Accounting Profit vs Economic Profit Calculator
Calculate accounting profit and economic profit.
Understand the difference between explicit costs, implicit costs, and opportunity cost in business decisions.
Accounting Profit vs. Economic Profit
These two profit measures tell very different stories about a business’s health.
Accounting Profit
What shows up on a tax return or income statement: Accounting Profit = Total Revenue − Explicit Costs
Explicit costs are actual cash payments:
- Wages paid to employees
- Rent for facilities
- Cost of raw materials and inventory
- Loan interest payments
- Utility bills
Economic Profit
The true economic measure — what economists use to decide if a business is viable: Economic Profit = Total Revenue − Explicit Costs − Implicit Costs
Implicit costs are opportunity costs — the value of what the owner gives up:
- The salary the owner could earn working for someone else
- Return on invested capital if invested in the market instead
- Foregone rental income if the owner uses their own building
Normal Profit
A firm earns normal profit when economic profit = 0. This means the business is exactly covering all costs, including opportunity costs.

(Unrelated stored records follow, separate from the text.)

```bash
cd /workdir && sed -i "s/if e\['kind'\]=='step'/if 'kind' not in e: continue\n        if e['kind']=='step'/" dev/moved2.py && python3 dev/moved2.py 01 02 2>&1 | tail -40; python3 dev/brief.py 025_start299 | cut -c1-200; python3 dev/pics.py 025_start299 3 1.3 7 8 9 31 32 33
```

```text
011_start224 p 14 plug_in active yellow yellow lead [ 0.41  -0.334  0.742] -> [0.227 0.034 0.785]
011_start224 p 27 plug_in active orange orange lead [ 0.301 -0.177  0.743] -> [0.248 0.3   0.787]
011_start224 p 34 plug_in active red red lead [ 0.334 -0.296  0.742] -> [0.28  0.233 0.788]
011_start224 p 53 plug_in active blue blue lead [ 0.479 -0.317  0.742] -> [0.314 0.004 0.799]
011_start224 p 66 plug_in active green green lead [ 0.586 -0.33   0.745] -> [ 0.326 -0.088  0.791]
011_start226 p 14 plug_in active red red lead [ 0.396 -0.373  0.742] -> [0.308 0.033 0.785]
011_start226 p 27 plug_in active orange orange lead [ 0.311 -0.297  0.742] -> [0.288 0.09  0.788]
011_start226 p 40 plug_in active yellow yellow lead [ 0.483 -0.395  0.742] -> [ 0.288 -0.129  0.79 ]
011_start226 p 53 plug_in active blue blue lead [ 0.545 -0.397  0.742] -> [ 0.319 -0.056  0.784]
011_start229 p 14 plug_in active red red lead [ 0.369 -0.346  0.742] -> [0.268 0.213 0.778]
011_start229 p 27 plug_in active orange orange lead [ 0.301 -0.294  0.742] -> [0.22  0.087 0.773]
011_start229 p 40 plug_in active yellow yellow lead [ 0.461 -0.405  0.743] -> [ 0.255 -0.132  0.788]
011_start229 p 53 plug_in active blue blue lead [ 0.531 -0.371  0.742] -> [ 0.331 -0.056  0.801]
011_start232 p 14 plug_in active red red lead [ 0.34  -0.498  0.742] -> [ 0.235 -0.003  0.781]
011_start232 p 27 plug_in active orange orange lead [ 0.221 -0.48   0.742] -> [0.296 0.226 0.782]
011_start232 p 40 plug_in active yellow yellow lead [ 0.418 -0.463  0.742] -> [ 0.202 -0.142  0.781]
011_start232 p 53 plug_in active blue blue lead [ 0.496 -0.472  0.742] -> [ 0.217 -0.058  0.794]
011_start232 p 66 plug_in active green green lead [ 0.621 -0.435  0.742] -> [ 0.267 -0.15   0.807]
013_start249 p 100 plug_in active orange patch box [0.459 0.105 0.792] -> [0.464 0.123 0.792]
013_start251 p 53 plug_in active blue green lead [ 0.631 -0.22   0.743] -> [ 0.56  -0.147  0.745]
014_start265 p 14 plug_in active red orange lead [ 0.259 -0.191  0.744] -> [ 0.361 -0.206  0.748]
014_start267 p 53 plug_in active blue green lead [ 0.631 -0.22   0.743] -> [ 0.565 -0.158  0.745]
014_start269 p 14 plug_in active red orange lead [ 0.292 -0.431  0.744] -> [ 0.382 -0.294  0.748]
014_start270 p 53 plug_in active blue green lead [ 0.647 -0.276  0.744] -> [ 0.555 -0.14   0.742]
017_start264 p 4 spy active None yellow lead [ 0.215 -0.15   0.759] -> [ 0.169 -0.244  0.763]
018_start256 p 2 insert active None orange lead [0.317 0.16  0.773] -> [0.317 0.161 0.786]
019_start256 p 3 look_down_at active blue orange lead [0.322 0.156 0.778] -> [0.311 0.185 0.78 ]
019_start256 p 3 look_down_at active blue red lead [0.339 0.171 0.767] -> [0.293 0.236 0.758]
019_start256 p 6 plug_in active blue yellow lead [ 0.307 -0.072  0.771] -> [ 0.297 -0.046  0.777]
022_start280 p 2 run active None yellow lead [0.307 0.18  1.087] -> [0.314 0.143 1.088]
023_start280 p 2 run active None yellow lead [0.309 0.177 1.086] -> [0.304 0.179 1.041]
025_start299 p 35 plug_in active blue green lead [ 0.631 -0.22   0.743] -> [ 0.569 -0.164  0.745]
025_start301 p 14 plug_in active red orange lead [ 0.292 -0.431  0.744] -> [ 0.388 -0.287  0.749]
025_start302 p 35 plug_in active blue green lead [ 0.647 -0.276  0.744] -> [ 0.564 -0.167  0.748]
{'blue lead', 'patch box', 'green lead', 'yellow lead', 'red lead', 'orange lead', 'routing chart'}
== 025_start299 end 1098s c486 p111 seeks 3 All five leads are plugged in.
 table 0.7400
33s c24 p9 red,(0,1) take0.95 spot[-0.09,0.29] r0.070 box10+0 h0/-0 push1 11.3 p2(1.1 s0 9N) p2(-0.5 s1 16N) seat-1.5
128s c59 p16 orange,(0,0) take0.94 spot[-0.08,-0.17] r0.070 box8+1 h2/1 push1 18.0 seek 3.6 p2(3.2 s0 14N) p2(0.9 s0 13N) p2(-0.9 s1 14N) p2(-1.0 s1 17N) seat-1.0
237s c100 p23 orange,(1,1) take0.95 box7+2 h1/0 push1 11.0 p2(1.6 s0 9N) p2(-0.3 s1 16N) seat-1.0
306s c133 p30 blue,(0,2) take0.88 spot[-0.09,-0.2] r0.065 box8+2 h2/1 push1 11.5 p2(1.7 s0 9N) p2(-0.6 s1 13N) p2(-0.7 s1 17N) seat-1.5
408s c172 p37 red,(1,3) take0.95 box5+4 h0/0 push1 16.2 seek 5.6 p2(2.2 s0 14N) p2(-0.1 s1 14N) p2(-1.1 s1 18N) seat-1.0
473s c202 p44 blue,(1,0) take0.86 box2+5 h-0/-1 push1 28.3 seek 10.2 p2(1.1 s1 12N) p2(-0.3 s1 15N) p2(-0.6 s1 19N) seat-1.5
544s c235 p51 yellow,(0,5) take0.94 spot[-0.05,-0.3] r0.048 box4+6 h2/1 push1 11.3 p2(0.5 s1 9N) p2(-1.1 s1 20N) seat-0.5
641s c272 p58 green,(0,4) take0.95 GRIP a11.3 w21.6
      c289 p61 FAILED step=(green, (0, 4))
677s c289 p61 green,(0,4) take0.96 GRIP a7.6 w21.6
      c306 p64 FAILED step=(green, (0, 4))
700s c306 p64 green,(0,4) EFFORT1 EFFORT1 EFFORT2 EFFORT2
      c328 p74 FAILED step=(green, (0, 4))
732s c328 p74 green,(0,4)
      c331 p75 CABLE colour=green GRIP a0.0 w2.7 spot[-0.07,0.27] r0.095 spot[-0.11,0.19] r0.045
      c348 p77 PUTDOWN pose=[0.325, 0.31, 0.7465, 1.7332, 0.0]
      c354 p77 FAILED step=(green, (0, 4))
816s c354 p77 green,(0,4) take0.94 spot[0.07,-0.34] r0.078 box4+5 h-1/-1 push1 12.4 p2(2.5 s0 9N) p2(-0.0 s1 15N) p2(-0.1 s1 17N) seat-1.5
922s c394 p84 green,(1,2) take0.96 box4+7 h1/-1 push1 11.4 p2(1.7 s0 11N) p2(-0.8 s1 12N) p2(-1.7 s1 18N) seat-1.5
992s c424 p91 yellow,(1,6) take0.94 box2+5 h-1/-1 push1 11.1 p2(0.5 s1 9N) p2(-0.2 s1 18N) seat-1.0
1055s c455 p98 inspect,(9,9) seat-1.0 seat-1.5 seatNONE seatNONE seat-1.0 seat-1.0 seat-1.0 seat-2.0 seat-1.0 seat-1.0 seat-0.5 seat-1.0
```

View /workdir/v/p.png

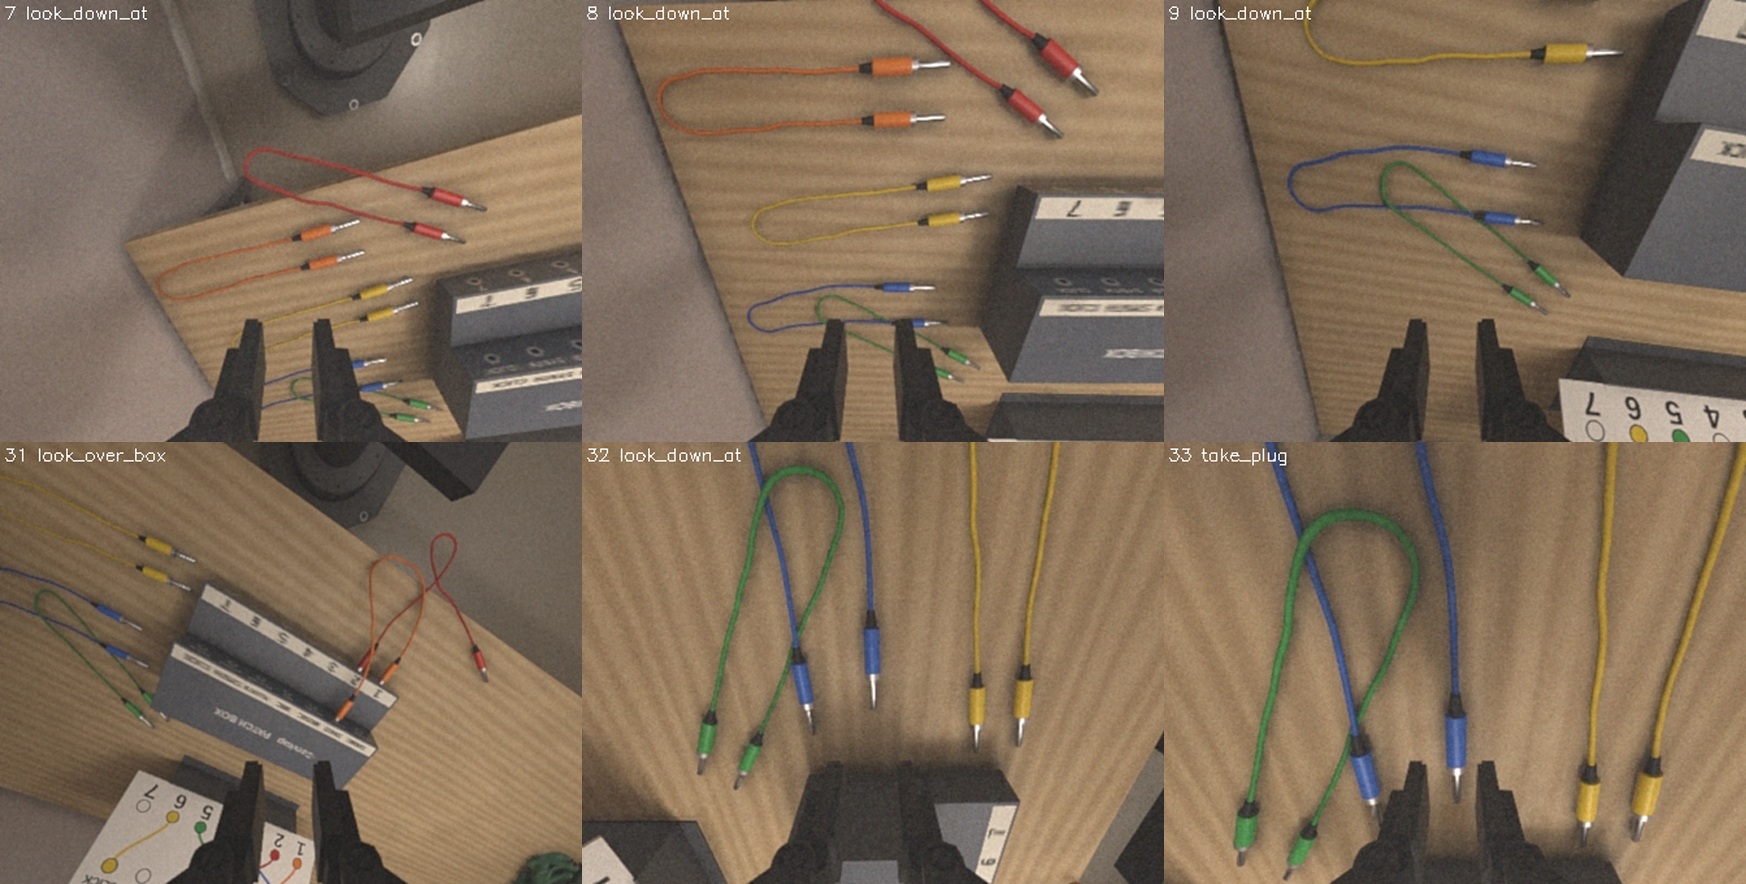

The firm earns just enough to justify staying in business.
Decision Rule
| Economic Profit | Decision |
|---|---|
| > 0 | Stay — business exceeds opportunity cost |
| = 0 | Indifferent — earning exactly the opportunity cost (normal profit) |
| < 0 | Consider exiting — better returns available elsewhere |
Real Example
An owner runs a bakery with $200,000 revenue and $150,000 in wages, supplies, and rent. They previously earned $60,000 per year as an accountant. They invested $100,000 (could earn 8% = $8,000/year in the market).
- Accounting profit = $200,000 − $150,000 = $50,000
- Implicit costs = $60,000 + $8,000 = $68,000
- Economic profit = $50,000 − $68,000 = −$18,000
The bakery looks profitable on paper but is economically destroying value.